Prima Lettura
1Sam 1,9-20
9. E Anna si alzò dopo aver mangiato, e bevuto in Silo. E sedendo Heli sommo sacerdote sulla sua sedia davanti alla porta del tempio del Signore, 10. Anna col cuore amareggiato andò a pregare il Signore, spargendo gran copia di lacrime, 11. E fece voto, e disse: Signor degli eserciti, se tu volgerai l'occhio a mirar l'afflizione della tua serva, e ti ricorderai di me, e non lascerai dimenticata la tua serva, e darai alla tua schiava un figlio maschio, io l'offerirò al Signore per tutti i giorni della sua vita, e il rasojo non passerà sulla testa di lui. 12. E avvenne, che, pregando ella, e ripregando dinanzi al Signore, Heli la stava osservando. 13. Or Anna parlava in cuor suo: e si movevano solamente le sue labbra, ma non si sentiva niente la voce. Credette perciò Heli, che ella fosse briaca: 14. E le disse: Sino a quando durerà la tua ebbrezza? Digerisci un po' il vino, di cui se' zeppa. 15. Rispose Anna: Non è così, signor mio: perocché io sono una donna troppo infelice, e non ho bevuto nè vino, nè altra cosa, che possa inebriare, ma stava spandendo l'anima mia nel cospetto del Signore. 16. Non pensare, che la tua serva sia quasi una delle figlie di Belial: perocché la grandezza del dolore, e dell'afflizione mia mi ha fatto parlare sino adesso. 17. Allora Heli le disse: Va in pace, e il Dio d'Israele ti conceda l'effetto della petizione, che hai fatto a lui. 18. Ed ella disse: Piaccia a Dio, che la tua serva trovi grazia negli occhi tuoi. E se n'andò la donna pel suo viaggio, e mangiò, e il suo volto non fu più or di un colore, or di un altro. 19. E la mattina alzatisi fecero adorazione dinanzi al Signore, e partirono, e giunsero a casa loro a Ramatha. Ed Elcana conobbe Anna sua moglie: e il Signore si ricordò di lei. 20. E dopo un giro di giorni Anna concepì e partorì un figlio, e gli pose nome Samuele, perchè lo avea domandato al Signore.
Salmo Responsoriale
Sal 8,1.4-8
1. Salmo di David. Signore, Signor nostro, quanta ammirabile è il nome tuo per tutta quanta la terra! Perocché la tua maestà è elevata fin sopra de' cieli. 4. Che è l'uomo, che tu di lui ti ricordi; od il figliuolo dell'uomo, che tu lo visiti? 5. Lo hai fatto per alcun poco inferiore agli Angeli, lo hai coronato di gloria, e di onore, 6. E lo hai costituito sopra le opere delle tue mani. 7. Tutte quante le cose hai soggettate a' piedi di lui, le pecore, e i bovi tutti, e le fiere della campagna. 8. Gli uccelli dell'aria, e i pesci del mare, i quali camminano le vie del mare.
Vangelo
Mc 1,21-28
21. Ed entrarono in Cafarnaum: ed egli entrato in sabato nella sinagoga insegnava. 22. E restavano stupefatti della sua dottrina: imperocché insegnava loro, come uno, che abbia autorità, e non come gli Scribi. 23. Ed eravi nella loro sinagoga un uomo posseduto dallo spirito immondo, il quale esclamò, 24. Dicendo: Che abbiamo noi a fare con te, o Gesù Nazareno? se' tu venuto per mandarci in perdizione? io so, chi sei.

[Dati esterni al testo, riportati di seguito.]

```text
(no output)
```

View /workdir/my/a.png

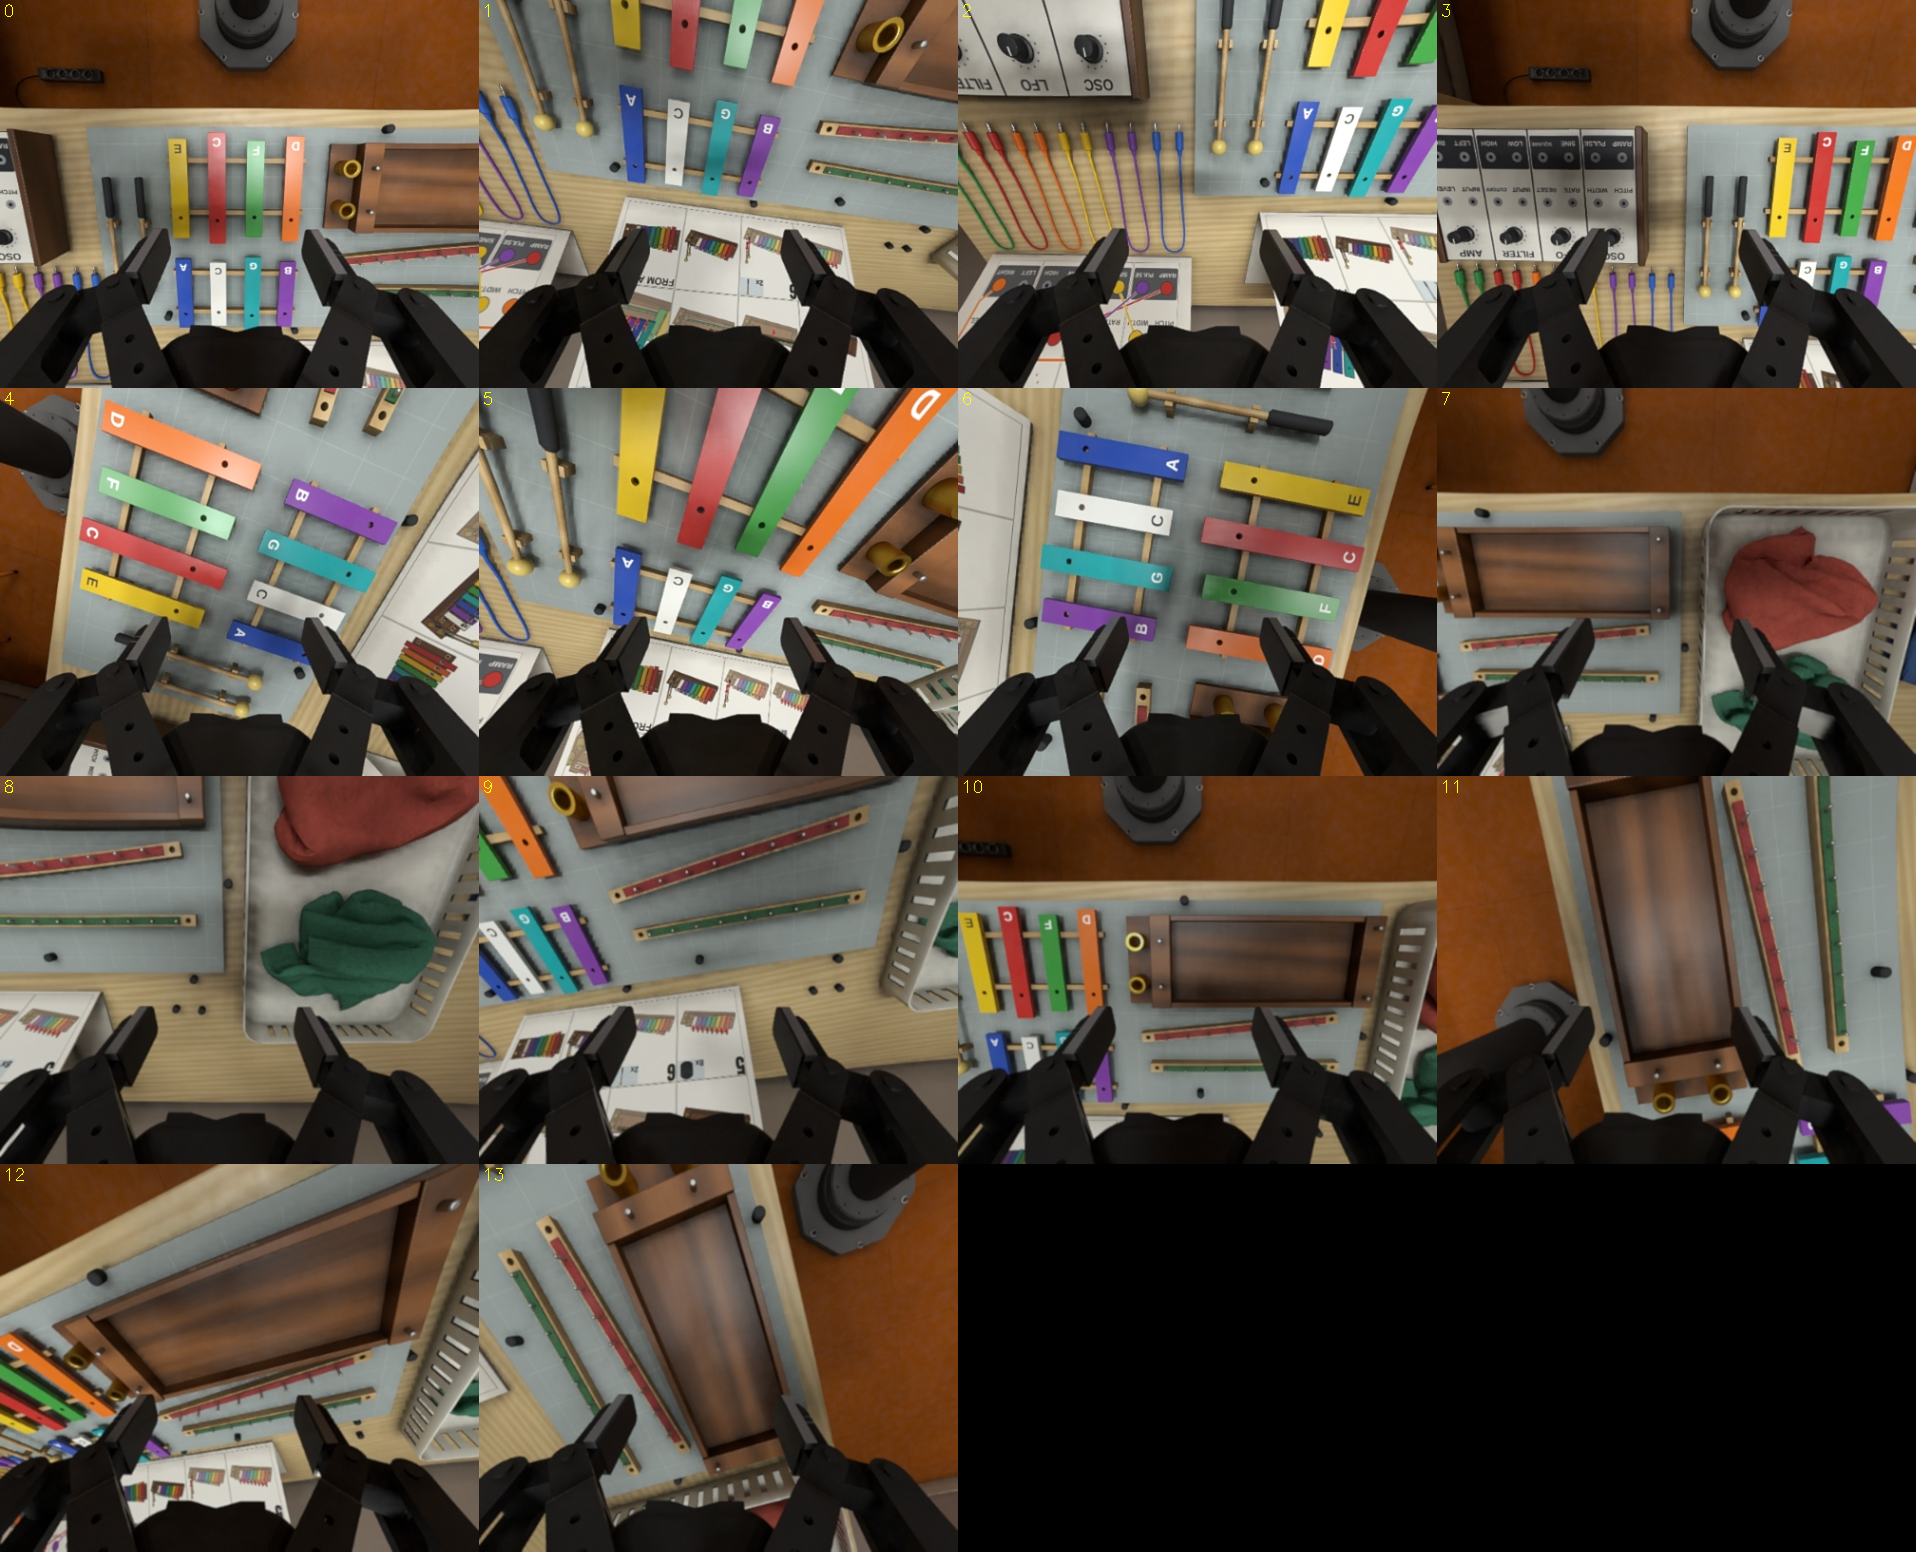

Santo di Dio. 25. E Gesù lo sgridò, dicendo: Taci, e partiti da costui. 26. E lo spirito immondo, dopo averlo straziato, usci, urlando forte, da lui. 27. E tutti restarono ammirati; talmente che si domandavano gli uni agli altri; Che è mai ciò? e qual nuova dottrina è questa? poiché egli comanda con autorità anche agli spiriti immondi, e lo ubbidiscono. 28. E si divolgò subito la fama di lui per tutto il paese della Galilea.